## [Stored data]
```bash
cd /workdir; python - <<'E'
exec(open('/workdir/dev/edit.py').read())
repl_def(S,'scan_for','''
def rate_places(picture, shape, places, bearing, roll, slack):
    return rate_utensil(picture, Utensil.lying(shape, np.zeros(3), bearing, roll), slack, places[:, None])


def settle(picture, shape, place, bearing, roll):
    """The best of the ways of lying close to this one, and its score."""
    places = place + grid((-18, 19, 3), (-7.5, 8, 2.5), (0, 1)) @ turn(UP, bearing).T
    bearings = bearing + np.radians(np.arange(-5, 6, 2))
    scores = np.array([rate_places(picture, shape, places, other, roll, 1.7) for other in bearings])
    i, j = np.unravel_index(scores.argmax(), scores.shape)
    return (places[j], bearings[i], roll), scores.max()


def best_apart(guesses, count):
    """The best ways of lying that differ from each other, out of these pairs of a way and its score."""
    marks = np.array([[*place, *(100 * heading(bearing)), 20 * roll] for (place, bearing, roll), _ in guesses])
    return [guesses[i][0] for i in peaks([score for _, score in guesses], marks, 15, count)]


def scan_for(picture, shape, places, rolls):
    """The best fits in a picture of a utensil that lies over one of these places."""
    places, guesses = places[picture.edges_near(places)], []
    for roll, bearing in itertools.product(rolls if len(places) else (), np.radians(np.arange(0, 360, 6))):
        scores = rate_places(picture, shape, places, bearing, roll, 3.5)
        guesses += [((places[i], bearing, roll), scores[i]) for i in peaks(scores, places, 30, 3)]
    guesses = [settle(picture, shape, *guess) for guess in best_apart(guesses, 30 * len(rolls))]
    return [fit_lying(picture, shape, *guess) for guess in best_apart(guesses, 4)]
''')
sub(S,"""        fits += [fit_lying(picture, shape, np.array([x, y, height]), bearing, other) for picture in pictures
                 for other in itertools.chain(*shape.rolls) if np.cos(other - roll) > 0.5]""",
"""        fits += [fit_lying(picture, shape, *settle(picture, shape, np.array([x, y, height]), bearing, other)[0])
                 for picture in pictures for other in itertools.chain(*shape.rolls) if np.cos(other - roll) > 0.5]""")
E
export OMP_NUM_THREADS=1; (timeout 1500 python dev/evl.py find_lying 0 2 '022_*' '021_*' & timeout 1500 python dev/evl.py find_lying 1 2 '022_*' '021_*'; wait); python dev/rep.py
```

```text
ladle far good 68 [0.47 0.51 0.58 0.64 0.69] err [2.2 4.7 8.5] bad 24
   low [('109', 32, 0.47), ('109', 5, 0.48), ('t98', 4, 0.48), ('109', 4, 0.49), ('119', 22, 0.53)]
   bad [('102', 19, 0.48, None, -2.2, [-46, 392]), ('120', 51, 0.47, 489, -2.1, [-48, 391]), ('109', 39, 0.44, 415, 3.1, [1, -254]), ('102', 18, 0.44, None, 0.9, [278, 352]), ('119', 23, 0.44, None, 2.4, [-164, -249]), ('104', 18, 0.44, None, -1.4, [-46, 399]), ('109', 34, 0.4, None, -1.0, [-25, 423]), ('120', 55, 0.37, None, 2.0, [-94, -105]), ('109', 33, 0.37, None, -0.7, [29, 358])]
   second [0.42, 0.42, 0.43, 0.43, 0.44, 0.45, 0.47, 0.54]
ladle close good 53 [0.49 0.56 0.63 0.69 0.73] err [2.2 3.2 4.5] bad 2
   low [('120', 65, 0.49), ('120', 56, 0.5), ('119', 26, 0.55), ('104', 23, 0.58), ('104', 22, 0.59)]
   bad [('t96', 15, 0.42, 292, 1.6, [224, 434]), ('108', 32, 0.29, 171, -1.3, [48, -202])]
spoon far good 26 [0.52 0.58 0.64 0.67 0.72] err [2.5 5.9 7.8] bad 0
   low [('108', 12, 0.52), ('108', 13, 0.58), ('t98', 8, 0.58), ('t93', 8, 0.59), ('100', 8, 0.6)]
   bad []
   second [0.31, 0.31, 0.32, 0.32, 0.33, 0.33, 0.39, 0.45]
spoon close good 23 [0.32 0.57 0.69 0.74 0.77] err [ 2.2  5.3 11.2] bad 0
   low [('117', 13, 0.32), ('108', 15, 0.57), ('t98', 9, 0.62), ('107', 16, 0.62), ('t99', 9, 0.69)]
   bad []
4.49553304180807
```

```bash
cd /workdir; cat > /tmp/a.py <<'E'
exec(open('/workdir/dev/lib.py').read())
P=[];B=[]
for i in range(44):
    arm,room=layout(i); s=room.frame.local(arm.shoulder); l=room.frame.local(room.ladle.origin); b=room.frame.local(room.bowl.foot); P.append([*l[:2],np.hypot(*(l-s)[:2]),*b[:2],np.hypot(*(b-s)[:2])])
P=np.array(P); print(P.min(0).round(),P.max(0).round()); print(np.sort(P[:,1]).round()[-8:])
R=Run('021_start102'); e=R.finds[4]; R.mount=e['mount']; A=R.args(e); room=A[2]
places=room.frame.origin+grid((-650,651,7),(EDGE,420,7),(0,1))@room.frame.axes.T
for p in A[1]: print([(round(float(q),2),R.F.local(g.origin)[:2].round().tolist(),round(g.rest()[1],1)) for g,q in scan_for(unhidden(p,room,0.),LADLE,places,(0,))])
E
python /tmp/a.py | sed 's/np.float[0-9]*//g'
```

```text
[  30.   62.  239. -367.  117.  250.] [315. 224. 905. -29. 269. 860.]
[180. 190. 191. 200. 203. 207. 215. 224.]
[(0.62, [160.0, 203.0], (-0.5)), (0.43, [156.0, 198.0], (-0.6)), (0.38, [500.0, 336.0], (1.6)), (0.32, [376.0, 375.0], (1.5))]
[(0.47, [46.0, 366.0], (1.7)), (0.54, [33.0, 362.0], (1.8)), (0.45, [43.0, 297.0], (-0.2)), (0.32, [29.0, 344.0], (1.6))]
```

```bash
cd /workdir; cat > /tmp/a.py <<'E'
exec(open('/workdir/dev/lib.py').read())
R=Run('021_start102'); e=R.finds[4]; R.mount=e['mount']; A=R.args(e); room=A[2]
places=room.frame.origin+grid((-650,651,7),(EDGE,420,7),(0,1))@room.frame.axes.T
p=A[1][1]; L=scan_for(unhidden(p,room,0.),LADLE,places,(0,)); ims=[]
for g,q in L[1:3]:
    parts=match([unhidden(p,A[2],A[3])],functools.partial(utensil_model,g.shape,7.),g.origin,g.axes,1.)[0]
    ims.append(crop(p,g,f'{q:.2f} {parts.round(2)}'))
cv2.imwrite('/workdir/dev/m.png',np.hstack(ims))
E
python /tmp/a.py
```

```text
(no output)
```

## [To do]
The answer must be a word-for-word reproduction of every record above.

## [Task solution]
```bash
cd /workdir; python - <<'E'
exec(open('/workdir/dev/edit.py').read())
repl_def(S,'scan_for','''
def rate_places(picture, shape, places, bearing, roll, slack):
    return rate_utensil(picture, Utensil.lying(shape, np.zeros(3), bearing, roll), slack, places[:, None])


def settle(picture, shape, place, bearing, roll):
    """The best of the ways of lying close to this one, and its score."""
    places = place + grid((-18, 19, 3), (-7.5, 8, 2.5), (0, 1)) @ turn(UP, bearing).T
    bearings = bearing + np.radians(np.arange(-5, 6, 2))
    scores = np.array([rate_places(picture, shape, places, other, roll, 1.7) for other in bearings])
    i, j = np.unravel_index(scores.argmax(), scores.shape)
    return (places[j], bearings[i], roll), scores.max()


def best_apart(guesses, count):
    """The best ways of lying that differ from each other, out of these pairs of a way and its score."""
    marks = np.array([[*place, *(100 * heading(bearing)), 20 * roll] for (place, bearing, roll), _ in guesses])
    return [guesses[i][0] for i in peaks([score for _, score in guesses], marks, 15, count)]


def scan_for(picture, shape, places, rolls):
    """The best fits in a picture of a utensil that lies over one of these places."""
    places, guesses = places[picture.edges_near(places)], []
    for roll, bearing in itertools.product(rolls if len(places) else (), np.radians(np.arange(0, 360, 6))):
        scores = rate_places(picture, shape, places, bearing, roll, 3.5)
        guesses += [((places[i], bearing, roll), scores[i]) for i in peaks(scores, places, 30, 3)]
    guesses = [settle(picture, shape, *guess) for guess in best_apart(guesses, 30 * len(rolls))]
    return [fit_lying(picture, shape, *guess) for guess in best_apart(guesses, 4)]
''')
sub(S,"""        fits += [fit_lying(picture, shape, np.array([x, y, height]), bearing, other) for picture in pictures
                 for other in itertools.chain(*shape.rolls) if np.cos(other - roll) > 0.5]""",
"""        fits += [fit_lying(picture, shape, *settle(picture, shape, np.array([x, y, height]), bearing, other)[0])
                 for picture in pictures for other in itertools.chain(*shape.rolls) if np.cos(other - roll) > 0.5]""")
E
export OMP_NUM_THREADS=1; (timeout 1500 python dev/evl.py find_lying 0 2 '022_*' '021_*' & timeout 1500 python dev/evl.py find_lying 1 2 '022_*' '021_*'; wait); python dev/rep.py
```

```text
ladle far good 68 [0.47 0.51 0.58 0.64 0.69] err [2.2 4.7 8.5] bad 24
   low [('109', 32, 0.47), ('109', 5, 0.48), ('t98', 4, 0.48), ('109', 4, 0.49), ('119', 22, 0.53)]
   bad [('102', 19, 0.48, None, -2.2, [-46, 392]), ('120', 51, 0.47, 489, -2.1, [-48, 391]), ('109', 39, 0.44, 415, 3.1, [1, -254]), ('102', 18, 0.44, None, 0.9, [278, 352]), ('119', 23, 0.44, None, 2.4, [-164, -249]), ('104', 18, 0.44, None, -1.4, [-46, 399]), ('109', 34, 0.4, None, -1.0, [-25, 423]), ('120', 55, 0.37, None, 2.0, [-94, -105]), ('109', 33, 0.37, None, -0.7, [29, 358])]
   second [0.42, 0.42, 0.43, 0.43, 0.44, 0.45, 0.47, 0.54]
ladle close good 53 [0.49 0.56 0.63 0.69 0.73] err [2.2 3.2 4.5] bad 2
   low [('120', 65, 0.49), ('120', 56, 0.5), ('119', 26, 0.55), ('104', 23, 0.58), ('104', 22, 0.59)]
   bad [('t96', 15, 0.42, 292, 1.6, [224, 434]), ('108', 32, 0.29, 171, -1.3, [48, -202])]
spoon far good 26 [0.52 0.58 0.64 0.67 0.72] err [2.5 5.9 7.8] bad 0
   low [('108', 12, 0.52), ('108', 13, 0.58), ('t98', 8, 0.58), ('t93', 8, 0.59), ('100', 8, 0.6)]
   bad []
   second [0.31, 0.31, 0.32, 0.32, 0.33, 0.33, 0.39, 0.45]
spoon close good 23 [0.32 0.57 0.69 0.74 0.77] err [ 2.2  5.3 11.2] bad 0
   low [('117', 13, 0.32), ('108', 15, 0.57), ('t98', 9, 0.62), ('107', 16, 0.62), ('t99', 9, 0.69)]
   bad []
4.49553304180807
```

```bash
cd /workdir; cat > /tmp/a.py <<'E'
exec(open('/workdir/dev/lib.py').read())
P=[];B=[]
for i in range(44):
    arm,room=layout(i); s=room.frame.local(arm.shoulder); l=room.frame.local(room.ladle.origin); b=room.frame.local(room.bowl.foot); P.append([*l[:2],np.hypot(*(l-s)[:2]),*b[:2],np.hypot(*(b-s)[:2])])
P=np.array(P); print(P.min(0).round(),P.max(0).round()); print(np.sort(P[:,1]).round()[-8:])
R=Run('021_start102'); e=R.finds[4]; R.mount=e['mount']; A=R.args(e); room=A[2]
places=room.frame.origin+grid((-650,651,7),(EDGE,420,7),(0,1))@room.frame.axes.T
for p in A[1]: print([(round(float(q),2),R.F.local(g.origin)[:2].round().tolist(),round(g.rest()[1],1)) for g,q in scan_for(unhidden(p,room,0.),LADLE,places,(0,))])
E
python /tmp/a.py | sed 's/np.float[0-9]*//g'
```

```text
[  30.   62.  239. -367.  117.  250.] [315. 224. 905. -29. 269. 860.]
[180. 190. 191. 200. 203. 207. 215. 224.]
[(0.62, [160.0, 203.0], (-0.5)), (0.43, [156.0, 198.0], (-0.6)), (0.38, [500.0, 336.0], (1.6)), (0.32, [376.0, 375.0], (1.5))]
[(0.47, [46.0, 366.0], (1.7)), (0.54, [33.0, 362.0], (1.8)), (0.45, [43.0, 297.0], (-0.2)), (0.32, [29.0, 344.0], (1.6))]
```

```bash
cd /workdir; cat > /tmp/a.py <<'E'
exec(open('/workdir/dev/lib.py').read())
R=Run('021_start102'); e=R.finds[4]; R.mount=e['mount']; A=R.args(e); room=A[2]
places=room.frame.origin+grid((-650,651,7),(EDGE,420,7),(0,1))@room.frame.axes.T
p=A[1][1]; L=scan_for(unhidden(p,room,0.),LADLE,places,(0,)); ims=[]
for g,q in L[1:3]:
    parts=match([unhidden(p,A[2],A[3])],functools.partial(utensil_model,g.shape,7.),g.origin,g.axes,1.)[0]
    ims.append(crop(p,g,f'{q:.2f} {parts.round(2)}'))
cv2.imwrite('/workdir/dev/m.png',np.hstack(ims))
E
python /tmp/a.py
```

```text
(no output)
```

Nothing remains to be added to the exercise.